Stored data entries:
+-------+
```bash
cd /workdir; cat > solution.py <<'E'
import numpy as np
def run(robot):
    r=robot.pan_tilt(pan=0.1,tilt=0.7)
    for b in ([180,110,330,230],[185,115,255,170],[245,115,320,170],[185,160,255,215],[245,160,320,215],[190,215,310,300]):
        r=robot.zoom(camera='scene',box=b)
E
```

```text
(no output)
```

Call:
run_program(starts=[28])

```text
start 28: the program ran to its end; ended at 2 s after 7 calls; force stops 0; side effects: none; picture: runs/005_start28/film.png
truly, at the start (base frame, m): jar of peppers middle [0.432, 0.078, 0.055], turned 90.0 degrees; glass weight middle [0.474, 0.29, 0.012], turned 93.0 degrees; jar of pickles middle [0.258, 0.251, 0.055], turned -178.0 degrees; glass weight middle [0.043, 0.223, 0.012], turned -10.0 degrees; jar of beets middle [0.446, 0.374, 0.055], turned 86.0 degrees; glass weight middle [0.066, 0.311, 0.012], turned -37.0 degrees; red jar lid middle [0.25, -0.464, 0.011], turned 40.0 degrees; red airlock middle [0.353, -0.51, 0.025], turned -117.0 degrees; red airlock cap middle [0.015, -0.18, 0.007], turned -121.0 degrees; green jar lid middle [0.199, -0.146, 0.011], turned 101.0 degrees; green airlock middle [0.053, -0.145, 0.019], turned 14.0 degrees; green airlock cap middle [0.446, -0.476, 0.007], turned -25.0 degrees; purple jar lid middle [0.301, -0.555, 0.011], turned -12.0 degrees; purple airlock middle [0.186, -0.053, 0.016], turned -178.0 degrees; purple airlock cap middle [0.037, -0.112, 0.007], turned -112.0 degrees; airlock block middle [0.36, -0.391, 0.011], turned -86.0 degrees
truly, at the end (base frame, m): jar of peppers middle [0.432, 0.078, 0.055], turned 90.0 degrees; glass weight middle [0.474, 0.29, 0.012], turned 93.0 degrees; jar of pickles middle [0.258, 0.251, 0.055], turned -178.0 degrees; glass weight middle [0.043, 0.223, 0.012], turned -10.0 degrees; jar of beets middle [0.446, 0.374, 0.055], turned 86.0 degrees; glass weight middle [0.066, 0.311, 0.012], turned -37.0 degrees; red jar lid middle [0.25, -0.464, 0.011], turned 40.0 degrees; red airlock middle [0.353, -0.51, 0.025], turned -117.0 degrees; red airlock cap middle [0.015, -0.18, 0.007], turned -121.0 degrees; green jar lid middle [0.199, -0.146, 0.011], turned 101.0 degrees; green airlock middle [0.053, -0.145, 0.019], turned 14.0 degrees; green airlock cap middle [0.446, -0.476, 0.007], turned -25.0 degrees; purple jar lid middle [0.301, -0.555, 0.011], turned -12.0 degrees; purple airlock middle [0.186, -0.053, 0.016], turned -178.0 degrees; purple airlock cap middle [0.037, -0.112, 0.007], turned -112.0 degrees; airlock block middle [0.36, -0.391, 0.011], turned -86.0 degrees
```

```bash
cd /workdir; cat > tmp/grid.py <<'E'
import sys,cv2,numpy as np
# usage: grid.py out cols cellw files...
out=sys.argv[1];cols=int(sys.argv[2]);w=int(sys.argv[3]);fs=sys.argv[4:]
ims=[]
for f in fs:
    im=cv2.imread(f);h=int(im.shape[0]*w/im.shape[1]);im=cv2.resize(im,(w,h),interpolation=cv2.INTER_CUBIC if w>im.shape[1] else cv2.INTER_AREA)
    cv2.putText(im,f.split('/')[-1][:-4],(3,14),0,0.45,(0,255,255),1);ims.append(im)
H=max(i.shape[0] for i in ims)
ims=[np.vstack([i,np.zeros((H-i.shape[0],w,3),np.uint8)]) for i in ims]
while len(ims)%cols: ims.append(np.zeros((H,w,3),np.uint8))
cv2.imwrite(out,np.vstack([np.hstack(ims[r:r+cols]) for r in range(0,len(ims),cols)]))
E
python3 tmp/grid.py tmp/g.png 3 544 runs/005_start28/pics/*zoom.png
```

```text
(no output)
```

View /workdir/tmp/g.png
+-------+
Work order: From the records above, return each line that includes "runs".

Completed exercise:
start 28: the program ran to its end; ended at 2 s after 7 calls; force stops 0; side effects: none; picture: runs/005_start28/film.png
python3 tmp/grid.py tmp/g.png 3 544 runs/005_start28/pics/*zoom.png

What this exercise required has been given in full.